28 September 2000, Chelsea berlaga melawan klub Swiss, St. Gallen, di leg kedua babak pertama Liga Europa 1999/2000. Chelsea datang ke markas St. Gallen, Stadion Hardturm, dengan kemenangan 1-0 di leg pertama.
Gabriele Marcotti, jurnalis Italia sekaligus teman dekat Vialli, bercerita bersama James Horncastle dan James 'Jimbo' Richardson dalam Golazzo Podcast bahwa Vialli menonton pertandingan itu.
Chelsea yang diasuh oleh Claudio Ranieri pulang dengan kepala tertunduk. Mereka tersingkir dari kompetisi Eropa akibat kekalahan agregat 1-2. Di leg kedua tersebut, Chelsea tumbang 0-2.
"Kekalahan itu membuat Luca [Vialli] sangat sedih. Setelahnya, ia tidak terlihat menonton pertandingan Chelsea dalam waktu yang lama."
***
Catatan editorial:
Lewat seri 'Invasi Calcio ke Britania ' ini kami akan mengajak Anda berkelana ke dekade 1990-an ketika Premier League masih baru belajar berjalan.

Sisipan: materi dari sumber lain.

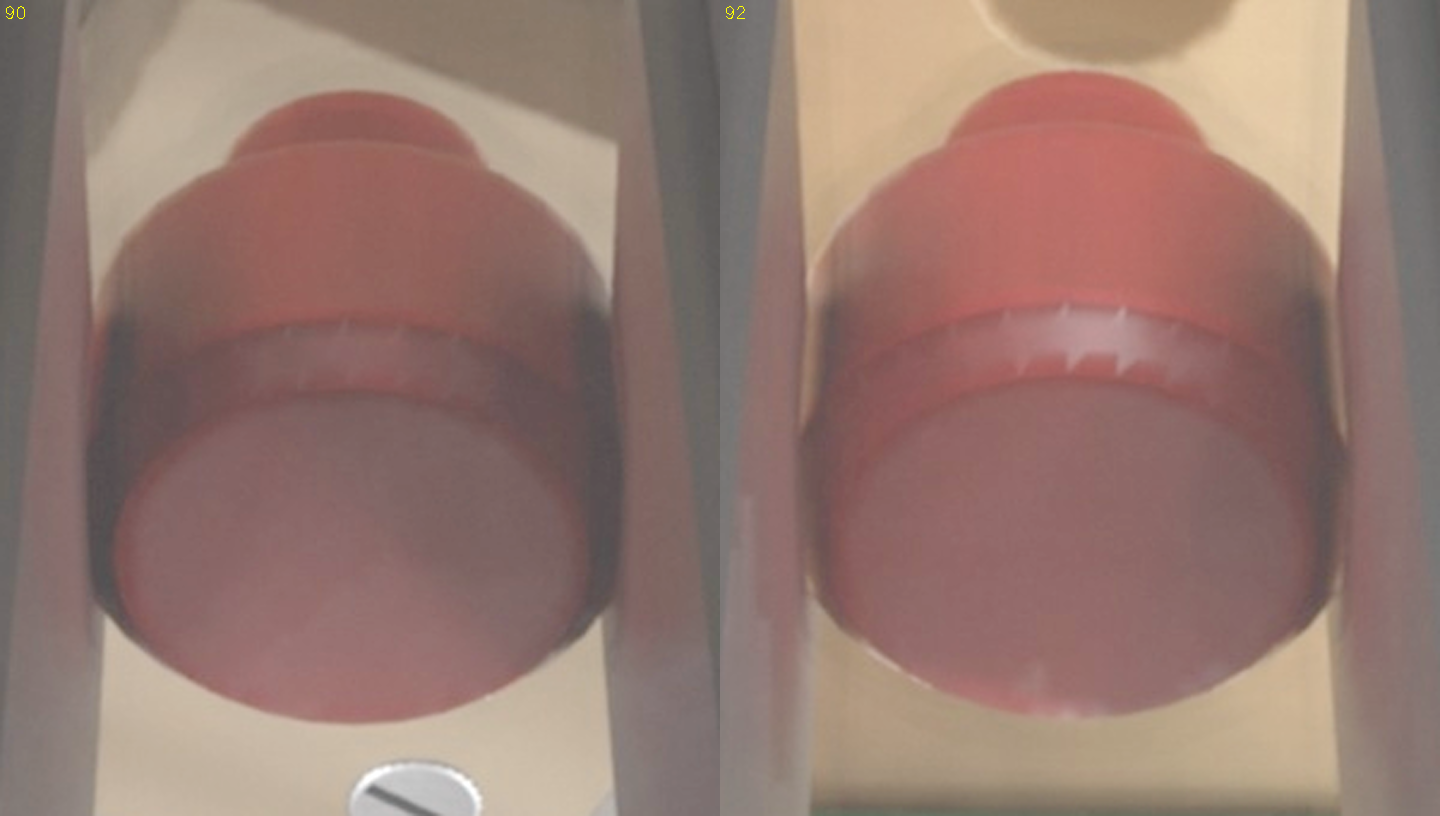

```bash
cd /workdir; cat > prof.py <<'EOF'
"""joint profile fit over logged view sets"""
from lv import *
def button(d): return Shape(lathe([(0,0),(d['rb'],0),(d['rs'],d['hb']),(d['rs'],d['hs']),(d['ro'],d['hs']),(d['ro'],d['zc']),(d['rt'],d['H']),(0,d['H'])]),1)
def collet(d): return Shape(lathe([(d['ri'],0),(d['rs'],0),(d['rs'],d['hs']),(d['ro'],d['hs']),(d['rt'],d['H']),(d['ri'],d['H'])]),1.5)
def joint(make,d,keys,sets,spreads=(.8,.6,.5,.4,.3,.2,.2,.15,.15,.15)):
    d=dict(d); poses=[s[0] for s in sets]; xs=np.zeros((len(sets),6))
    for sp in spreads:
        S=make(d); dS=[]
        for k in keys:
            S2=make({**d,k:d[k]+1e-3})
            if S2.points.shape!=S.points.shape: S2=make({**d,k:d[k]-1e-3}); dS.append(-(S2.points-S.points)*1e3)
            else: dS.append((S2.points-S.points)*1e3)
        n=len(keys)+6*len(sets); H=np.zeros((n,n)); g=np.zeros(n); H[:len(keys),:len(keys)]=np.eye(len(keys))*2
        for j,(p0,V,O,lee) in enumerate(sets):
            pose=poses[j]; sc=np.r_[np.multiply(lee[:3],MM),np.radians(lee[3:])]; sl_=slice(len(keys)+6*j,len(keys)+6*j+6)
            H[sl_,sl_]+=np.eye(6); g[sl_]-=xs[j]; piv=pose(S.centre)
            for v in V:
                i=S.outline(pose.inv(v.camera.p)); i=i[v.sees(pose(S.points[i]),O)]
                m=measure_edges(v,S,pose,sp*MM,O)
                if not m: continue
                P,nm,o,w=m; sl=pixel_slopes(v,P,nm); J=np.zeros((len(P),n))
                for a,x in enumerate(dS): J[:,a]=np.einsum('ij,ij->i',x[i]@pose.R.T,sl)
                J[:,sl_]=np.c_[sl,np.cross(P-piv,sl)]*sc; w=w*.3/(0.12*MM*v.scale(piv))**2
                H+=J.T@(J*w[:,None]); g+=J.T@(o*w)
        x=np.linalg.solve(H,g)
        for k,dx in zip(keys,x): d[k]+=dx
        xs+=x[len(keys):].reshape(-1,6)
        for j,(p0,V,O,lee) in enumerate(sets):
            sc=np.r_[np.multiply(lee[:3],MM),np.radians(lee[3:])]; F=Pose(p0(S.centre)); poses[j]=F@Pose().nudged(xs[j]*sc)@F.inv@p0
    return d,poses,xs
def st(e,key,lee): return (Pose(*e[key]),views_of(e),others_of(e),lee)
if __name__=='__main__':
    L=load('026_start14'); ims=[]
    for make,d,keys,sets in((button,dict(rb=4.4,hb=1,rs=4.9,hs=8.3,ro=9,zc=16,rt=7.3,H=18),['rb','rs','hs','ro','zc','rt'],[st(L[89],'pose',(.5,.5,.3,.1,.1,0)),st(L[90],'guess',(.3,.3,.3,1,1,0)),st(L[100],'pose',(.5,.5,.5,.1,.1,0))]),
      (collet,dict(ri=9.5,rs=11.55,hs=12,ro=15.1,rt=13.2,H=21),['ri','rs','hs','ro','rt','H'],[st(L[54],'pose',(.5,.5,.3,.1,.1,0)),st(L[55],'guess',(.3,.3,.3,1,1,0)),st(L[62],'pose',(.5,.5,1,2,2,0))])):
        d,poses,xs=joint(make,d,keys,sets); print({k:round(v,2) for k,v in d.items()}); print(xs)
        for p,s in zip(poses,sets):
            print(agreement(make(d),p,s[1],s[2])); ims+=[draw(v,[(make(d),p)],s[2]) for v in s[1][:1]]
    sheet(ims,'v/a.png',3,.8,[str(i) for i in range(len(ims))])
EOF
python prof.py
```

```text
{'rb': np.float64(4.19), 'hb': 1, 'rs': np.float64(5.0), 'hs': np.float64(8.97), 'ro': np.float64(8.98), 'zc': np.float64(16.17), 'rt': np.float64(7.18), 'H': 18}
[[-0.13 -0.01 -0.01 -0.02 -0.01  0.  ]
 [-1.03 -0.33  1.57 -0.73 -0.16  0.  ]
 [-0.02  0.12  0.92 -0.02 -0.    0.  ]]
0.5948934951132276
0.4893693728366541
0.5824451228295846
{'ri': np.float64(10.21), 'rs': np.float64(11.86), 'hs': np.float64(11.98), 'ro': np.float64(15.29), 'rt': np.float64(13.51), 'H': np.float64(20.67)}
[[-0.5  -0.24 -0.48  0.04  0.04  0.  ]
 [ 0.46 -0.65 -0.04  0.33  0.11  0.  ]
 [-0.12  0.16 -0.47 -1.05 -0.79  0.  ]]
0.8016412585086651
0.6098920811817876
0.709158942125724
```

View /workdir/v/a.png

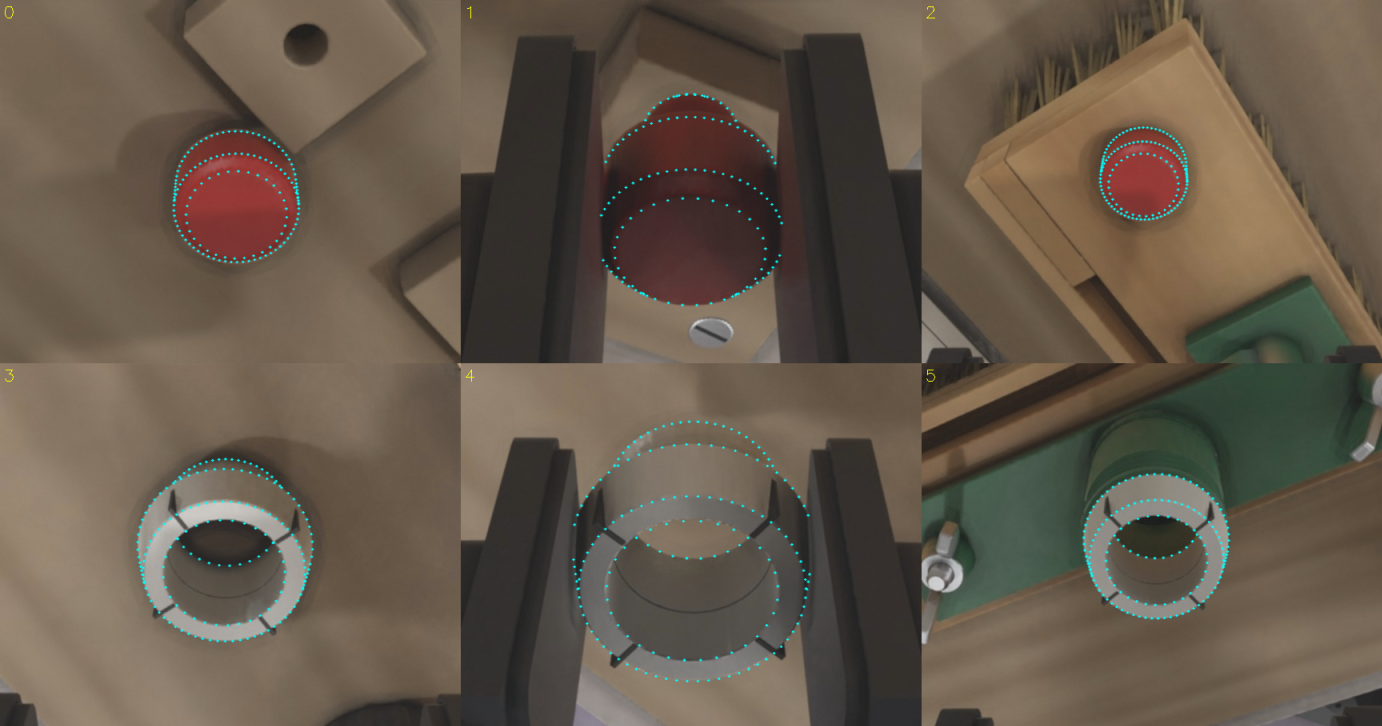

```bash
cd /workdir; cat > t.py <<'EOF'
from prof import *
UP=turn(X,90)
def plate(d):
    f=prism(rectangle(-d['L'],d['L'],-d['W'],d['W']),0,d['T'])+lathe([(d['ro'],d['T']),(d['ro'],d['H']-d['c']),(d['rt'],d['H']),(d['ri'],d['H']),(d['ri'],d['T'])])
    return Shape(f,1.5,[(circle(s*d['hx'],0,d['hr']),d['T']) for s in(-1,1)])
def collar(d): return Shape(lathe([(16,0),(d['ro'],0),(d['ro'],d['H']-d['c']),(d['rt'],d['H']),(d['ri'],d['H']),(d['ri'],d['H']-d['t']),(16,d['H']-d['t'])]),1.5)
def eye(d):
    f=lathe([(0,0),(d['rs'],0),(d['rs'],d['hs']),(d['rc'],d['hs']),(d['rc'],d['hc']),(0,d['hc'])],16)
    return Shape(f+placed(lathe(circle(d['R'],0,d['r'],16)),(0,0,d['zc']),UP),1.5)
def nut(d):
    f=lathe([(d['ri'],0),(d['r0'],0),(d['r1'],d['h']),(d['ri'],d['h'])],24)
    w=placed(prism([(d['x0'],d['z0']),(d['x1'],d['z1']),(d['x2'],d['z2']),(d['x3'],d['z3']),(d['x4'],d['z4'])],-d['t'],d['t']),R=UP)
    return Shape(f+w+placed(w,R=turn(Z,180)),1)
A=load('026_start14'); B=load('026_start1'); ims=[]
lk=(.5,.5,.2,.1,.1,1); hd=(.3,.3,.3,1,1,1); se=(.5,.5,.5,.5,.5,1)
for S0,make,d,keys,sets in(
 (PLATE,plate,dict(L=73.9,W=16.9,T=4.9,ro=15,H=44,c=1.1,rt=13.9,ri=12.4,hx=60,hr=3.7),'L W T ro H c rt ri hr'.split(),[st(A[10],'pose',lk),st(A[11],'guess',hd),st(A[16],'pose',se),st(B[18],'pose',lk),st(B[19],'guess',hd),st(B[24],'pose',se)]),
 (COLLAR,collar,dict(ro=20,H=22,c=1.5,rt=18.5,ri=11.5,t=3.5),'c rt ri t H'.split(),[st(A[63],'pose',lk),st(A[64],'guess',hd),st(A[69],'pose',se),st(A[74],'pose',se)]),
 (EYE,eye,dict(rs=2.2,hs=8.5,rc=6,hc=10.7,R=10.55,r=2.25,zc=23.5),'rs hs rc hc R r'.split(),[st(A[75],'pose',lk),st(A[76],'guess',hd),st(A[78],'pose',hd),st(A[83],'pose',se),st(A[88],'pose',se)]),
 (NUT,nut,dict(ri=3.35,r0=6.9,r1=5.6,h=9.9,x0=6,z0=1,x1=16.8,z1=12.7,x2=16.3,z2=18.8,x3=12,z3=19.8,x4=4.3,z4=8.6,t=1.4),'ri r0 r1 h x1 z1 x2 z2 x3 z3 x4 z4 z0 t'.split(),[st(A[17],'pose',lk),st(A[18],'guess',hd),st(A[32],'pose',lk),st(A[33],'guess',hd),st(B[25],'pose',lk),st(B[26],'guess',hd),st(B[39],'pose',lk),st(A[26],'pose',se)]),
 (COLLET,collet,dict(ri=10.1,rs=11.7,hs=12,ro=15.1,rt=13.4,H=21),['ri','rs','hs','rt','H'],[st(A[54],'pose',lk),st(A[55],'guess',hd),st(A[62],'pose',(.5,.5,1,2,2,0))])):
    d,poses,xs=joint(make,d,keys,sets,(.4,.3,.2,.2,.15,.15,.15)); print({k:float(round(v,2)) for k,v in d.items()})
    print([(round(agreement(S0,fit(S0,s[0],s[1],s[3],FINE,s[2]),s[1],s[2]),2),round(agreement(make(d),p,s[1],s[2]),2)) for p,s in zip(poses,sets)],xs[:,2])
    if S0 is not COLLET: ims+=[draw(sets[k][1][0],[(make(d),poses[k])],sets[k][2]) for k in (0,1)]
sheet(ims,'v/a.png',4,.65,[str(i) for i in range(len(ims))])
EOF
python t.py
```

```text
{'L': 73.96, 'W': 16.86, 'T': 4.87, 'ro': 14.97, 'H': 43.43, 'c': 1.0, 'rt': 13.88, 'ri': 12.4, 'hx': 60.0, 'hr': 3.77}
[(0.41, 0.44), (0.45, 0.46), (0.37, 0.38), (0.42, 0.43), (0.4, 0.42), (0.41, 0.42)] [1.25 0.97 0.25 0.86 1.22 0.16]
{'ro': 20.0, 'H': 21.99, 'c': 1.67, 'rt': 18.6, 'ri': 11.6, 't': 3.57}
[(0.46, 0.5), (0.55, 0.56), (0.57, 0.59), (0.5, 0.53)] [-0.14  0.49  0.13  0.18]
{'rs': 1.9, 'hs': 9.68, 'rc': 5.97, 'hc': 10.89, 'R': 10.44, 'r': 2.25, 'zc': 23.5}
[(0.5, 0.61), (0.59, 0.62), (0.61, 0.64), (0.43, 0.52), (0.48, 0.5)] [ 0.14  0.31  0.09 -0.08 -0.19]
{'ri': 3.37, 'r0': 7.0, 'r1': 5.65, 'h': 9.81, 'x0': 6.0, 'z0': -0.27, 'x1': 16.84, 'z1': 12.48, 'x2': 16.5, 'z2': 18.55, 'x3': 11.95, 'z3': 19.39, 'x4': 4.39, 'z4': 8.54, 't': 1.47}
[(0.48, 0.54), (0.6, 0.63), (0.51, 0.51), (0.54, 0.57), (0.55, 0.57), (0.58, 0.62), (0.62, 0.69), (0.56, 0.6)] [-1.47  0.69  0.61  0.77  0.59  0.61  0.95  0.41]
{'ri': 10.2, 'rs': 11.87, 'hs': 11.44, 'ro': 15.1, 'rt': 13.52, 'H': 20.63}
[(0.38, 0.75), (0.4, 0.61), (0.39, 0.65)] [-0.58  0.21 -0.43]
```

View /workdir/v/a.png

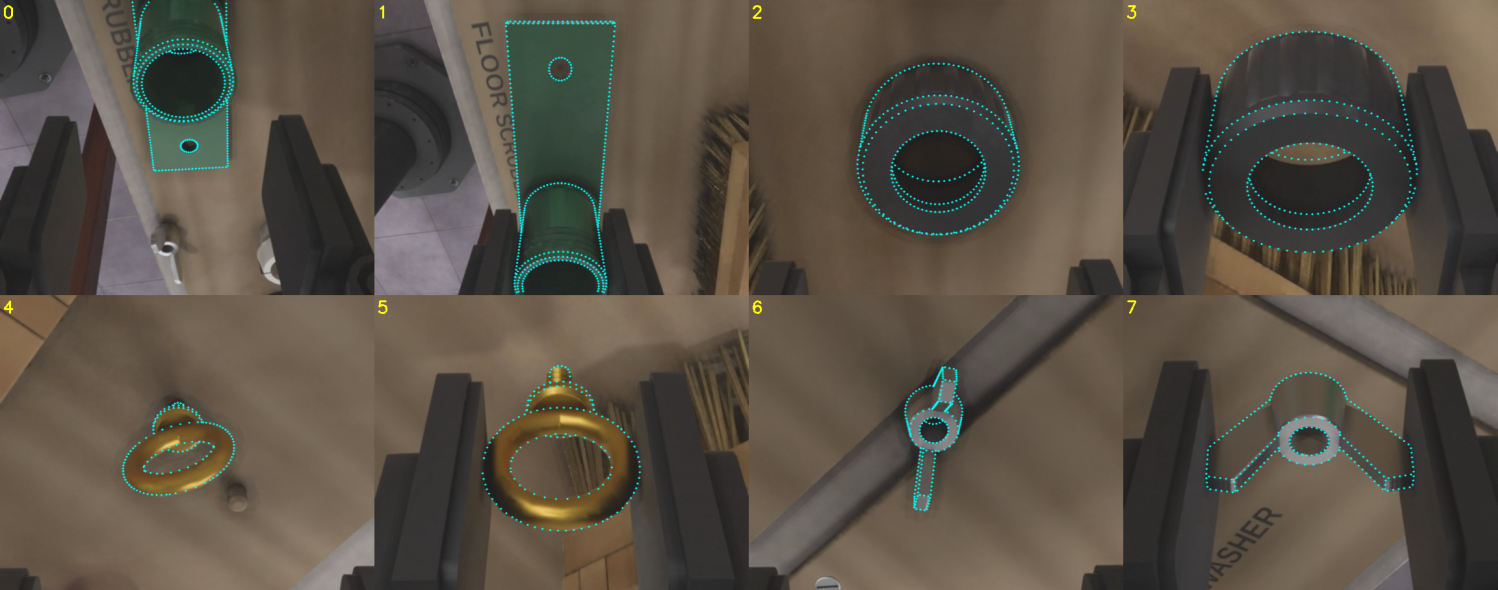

Pada fase itu, ada sejumlah pemain Italia yang datang untuk 'membantu' sepak bola Inggris bergerak ke masa depan. Kami ajak Anda berkenalan lebih dekat dengan mereka.
***
kumparanDerma membuka campaign crowdfunding untuk bantu pencegahan penyebaran corona virus. Yuk, bantu donasi sekarang!
Ayo, ikutan Home of Premier League dan menangi uang tunai Rp50.000.000. Buruan daftar di sini .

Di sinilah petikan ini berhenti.